In the past two decades mortgage brokers, rather than conventional banks, have provided almost 50% of all residential mortgage lending. Nevertheless, brokers are not regulated the way banks are, and in some states they are not even required to be licensed. In general, they are less well trained and less experienced than bankers.

Moreover, they are brokers. In other words, they do not have to eat their own cooking. They take a fee for brokering a loan, which is passed to the lender, and that's the end of the relationship. In this way, they are insulated from issues that might arise later because of judgment errors in controls and underwriting. In banking, such problems with "safety and soundness" can result in enormous fines, more stringent capital requirements, and revocation of licenses.

Better regulation might well add to the cost of mortgages, but it would have limited the subprime growth.

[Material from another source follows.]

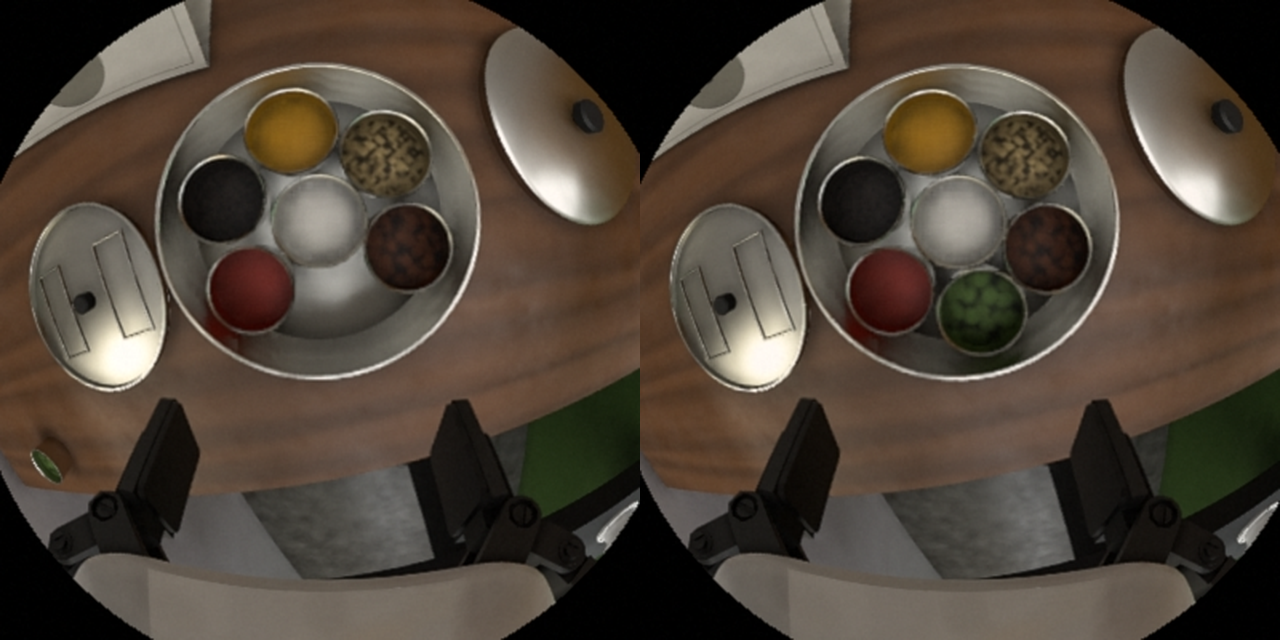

Moreover, the Fed's proposal gets right to the heart of numerous unethical practices that helped create the subprime debacle. These include approving loans without verifying income, disguising broker fees, and using misleading advertising. Can any ethical mortgage lender, banker or broker, oppose the elimination of such practices?

The idea that we should regulate banks that make mortgages but should not regulate mortgage brokers makes no sense. It is tantamount to gun control for half the populace — the half that is least likely to abuse the privilege of ownership.

Economic aid and interest rate cuts may help this time around, but they are not solutions.

Some legitimate borrowers may feel the pain of higher costs as a result of effective regulation of the entire mortgage industry. That may be the price of avoiding another subprime crisis.